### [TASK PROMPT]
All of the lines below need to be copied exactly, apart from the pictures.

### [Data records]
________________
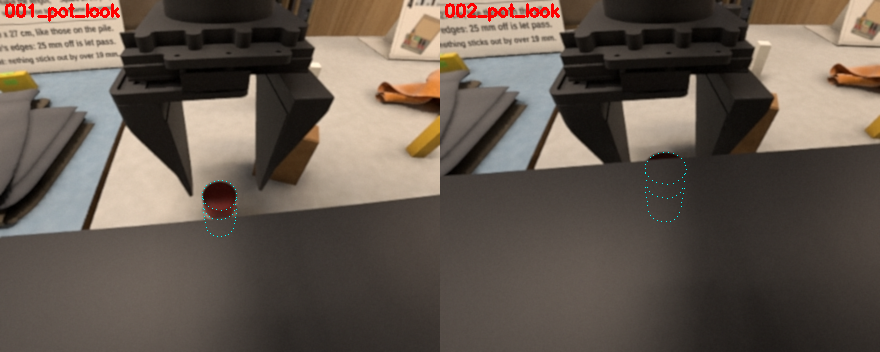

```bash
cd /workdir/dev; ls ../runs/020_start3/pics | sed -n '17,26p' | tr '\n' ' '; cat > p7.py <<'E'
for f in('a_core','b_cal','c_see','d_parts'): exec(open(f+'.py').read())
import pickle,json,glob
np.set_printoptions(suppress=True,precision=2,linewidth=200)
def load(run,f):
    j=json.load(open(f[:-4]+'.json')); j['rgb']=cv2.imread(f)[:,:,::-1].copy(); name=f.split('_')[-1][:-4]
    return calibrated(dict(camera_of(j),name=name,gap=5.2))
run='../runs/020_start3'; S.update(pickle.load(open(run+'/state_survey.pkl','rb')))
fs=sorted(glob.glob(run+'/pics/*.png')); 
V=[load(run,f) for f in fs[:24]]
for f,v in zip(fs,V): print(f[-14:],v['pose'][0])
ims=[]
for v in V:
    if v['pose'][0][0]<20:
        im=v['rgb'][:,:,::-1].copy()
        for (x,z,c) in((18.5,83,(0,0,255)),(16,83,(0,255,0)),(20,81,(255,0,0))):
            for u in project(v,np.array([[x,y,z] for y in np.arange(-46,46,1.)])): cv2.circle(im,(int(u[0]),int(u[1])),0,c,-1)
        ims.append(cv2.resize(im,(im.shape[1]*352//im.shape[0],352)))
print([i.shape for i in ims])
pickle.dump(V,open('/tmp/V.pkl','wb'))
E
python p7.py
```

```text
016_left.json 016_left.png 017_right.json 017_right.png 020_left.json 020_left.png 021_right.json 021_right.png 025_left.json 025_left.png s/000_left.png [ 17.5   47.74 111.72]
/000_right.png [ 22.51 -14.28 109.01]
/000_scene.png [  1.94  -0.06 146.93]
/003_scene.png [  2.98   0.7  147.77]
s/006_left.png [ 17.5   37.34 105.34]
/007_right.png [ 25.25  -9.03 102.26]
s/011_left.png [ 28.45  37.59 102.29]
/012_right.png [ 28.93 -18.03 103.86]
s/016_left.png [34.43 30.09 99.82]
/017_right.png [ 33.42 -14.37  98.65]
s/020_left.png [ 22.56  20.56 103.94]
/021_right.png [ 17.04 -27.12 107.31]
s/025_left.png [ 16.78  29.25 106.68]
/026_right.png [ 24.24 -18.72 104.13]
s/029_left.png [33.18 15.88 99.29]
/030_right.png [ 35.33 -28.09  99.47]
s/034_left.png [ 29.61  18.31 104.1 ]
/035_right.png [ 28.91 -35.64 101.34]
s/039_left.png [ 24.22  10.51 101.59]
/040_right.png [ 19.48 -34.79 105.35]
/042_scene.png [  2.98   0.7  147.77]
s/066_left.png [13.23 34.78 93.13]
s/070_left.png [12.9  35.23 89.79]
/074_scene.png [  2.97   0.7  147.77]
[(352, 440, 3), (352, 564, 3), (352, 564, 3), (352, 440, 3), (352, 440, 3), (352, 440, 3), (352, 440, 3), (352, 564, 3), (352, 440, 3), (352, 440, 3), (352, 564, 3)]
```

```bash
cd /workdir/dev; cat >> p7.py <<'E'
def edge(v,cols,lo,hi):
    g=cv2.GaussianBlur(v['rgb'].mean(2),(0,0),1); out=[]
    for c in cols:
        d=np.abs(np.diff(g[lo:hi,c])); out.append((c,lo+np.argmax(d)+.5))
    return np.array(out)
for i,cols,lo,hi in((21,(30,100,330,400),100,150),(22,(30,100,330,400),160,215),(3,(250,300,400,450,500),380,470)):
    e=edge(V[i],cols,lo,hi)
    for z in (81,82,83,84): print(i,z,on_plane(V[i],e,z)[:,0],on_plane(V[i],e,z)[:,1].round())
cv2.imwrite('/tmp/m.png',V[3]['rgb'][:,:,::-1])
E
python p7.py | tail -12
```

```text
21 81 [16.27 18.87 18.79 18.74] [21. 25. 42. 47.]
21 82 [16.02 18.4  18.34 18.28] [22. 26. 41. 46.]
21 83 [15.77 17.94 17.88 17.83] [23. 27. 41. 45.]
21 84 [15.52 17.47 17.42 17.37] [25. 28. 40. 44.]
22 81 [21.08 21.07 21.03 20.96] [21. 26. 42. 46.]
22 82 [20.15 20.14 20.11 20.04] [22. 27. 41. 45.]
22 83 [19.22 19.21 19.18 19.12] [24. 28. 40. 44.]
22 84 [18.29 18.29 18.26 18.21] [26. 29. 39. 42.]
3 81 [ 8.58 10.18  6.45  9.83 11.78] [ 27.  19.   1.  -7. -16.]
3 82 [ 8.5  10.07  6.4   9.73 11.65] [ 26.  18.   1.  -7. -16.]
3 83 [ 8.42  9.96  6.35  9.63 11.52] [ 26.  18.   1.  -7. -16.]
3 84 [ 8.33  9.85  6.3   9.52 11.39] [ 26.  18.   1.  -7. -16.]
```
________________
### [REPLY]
```bash
cd /workdir/dev; ls ../runs/020_start3/pics | sed -n '17,26p' | tr '\n' ' '; cat > p7.py <<'E'
for f in('a_core','b_cal','c_see','d_parts'): exec(open(f+'.py').read())
import pickle,json,glob
np.set_printoptions(suppress=True,precision=2,linewidth=200)
def load(run,f):
    j=json.load(open(f[:-4]+'.json')); j['rgb']=cv2.imread(f)[:,:,::-1].copy(); name=f.split('_')[-1][:-4]
    return calibrated(dict(camera_of(j),name=name,gap=5.2))
run='../runs/020_start3'; S.update(pickle.load(open(run+'/state_survey.pkl','rb')))
fs=sorted(glob.glob(run+'/pics/*.png')); 
V=[load(run,f) for f in fs[:24]]
for f,v in zip(fs,V): print(f[-14:],v['pose'][0])
ims=[]
for v in V:
    if v['pose'][0][0]<20:
        im=v['rgb'][:,:,::-1].copy()
        for (x,z,c) in((18.5,83,(0,0,255)),(16,83,(0,255,0)),(20,81,(255,0,0))):
            for u in project(v,np.array([[x,y,z] for y in np.arange(-46,46,1.)])): cv2.circle(im,(int(u[0]),int(u[1])),0,c,-1)
        ims.append(cv2.resize(im,(im.shape[1]*352//im.shape[0],352)))
print([i.shape for i in ims])
pickle.dump(V,open('/tmp/V.pkl','wb'))
E
python p7.py
```

```text
016_left.json 016_left.png 017_right.json 017_right.png 020_left.json 020_left.png 021_right.json 021_right.png 025_left.json 025_left.png s/000_left.png [ 17.5   47.74 111.72]
/000_right.png [ 22.51 -14.28 109.01]
/000_scene.png [  1.94  -0.06 146.93]
/003_scene.png [  2.98   0.7  147.77]
s/006_left.png [ 17.5   37.34 105.34]
/007_right.png [ 25.25  -9.03 102.26]
s/011_left.png [ 28.45  37.59 102.29]
/012_right.png [ 28.93 -18.03 103.86]
s/016_left.png [34.43 30.09 99.82]
/017_right.png [ 33.42 -14.37  98.65]
s/020_left.png [ 22.56  20.56 103.94]
/021_right.png [ 17.04 -27.12 107.31]
s/025_left.png [ 16.78  29.25 106.68]
/026_right.png [ 24.24 -18.72 104.13]
s/029_left.png [33.18 15.88 99.29]
/030_right.png [ 35.33 -28.09  99.47]
s/034_left.png [ 29.61  18.31 104.1 ]
/035_right.png [ 28.91 -35.64 101.34]
s/039_left.png [ 24.22  10.51 101.59]
/040_right.png [ 19.48 -34.79 105.35]
/042_scene.png [  2.98   0.7  147.77]
s/066_left.png [13.23 34.78 93.13]
s/070_left.png [12.9  35.23 89.79]
/074_scene.png [  2.97   0.7  147.77]
[(352, 440, 3), (352, 564, 3), (352, 564, 3), (352, 440, 3), (352, 440, 3), (352, 440, 3), (352, 440, 3), (352, 564, 3), (352, 440, 3), (352, 440, 3), (352, 564, 3)]
```

```bash
cd /workdir/dev; cat >> p7.py <<'E'
def edge(v,cols,lo,hi):
    g=cv2.GaussianBlur(v['rgb'].mean(2),(0,0),1); out=[]
    for c in cols:
        d=np.abs(np.diff(g[lo:hi,c])); out.append((c,lo+np.argmax(d)+.5))
    return np.array(out)
for i,cols,lo,hi in((21,(30,100,330,400),100,150),(22,(30,100,330,400),160,215),(3,(250,300,400,450,500),380,470)):
    e=edge(V[i],cols,lo,hi)
    for z in (81,82,83,84): print(i,z,on_plane(V[i],e,z)[:,0],on_plane(V[i],e,z)[:,1].round())
cv2.imwrite('/tmp/m.png',V[3]['rgb'][:,:,::-1])
E
python p7.py | tail -12
```

```text
21 81 [16.27 18.87 18.79 18.74] [21. 25. 42. 47.]
21 82 [16.02 18.4  18.34 18.28] [22. 26. 41. 46.]
21 83 [15.77 17.94 17.88 17.83] [23. 27. 41. 45.]
21 84 [15.52 17.47 17.42 17.37] [25. 28. 40. 44.]
22 81 [21.08 21.07 21.03 20.96] [21. 26. 42. 46.]
22 82 [20.15 20.14 20.11 20.04] [22. 27. 41. 45.]
22 83 [19.22 19.21 19.18 19.12] [24. 28. 40. 44.]
22 84 [18.29 18.29 18.26 18.21] [26. 29. 39. 42.]
3 81 [ 8.58 10.18  6.45  9.83 11.78] [ 27.  19.   1.  -7. -16.]
3 82 [ 8.5  10.07  6.4   9.73 11.65] [ 26.  18.   1.  -7. -16.]
3 83 [ 8.42  9.96  6.35  9.63 11.52] [ 26.  18.   1.  -7. -16.]
3 84 [ 8.33  9.85  6.3   9.52 11.39] [ 26.  18.   1.  -7. -16.]
```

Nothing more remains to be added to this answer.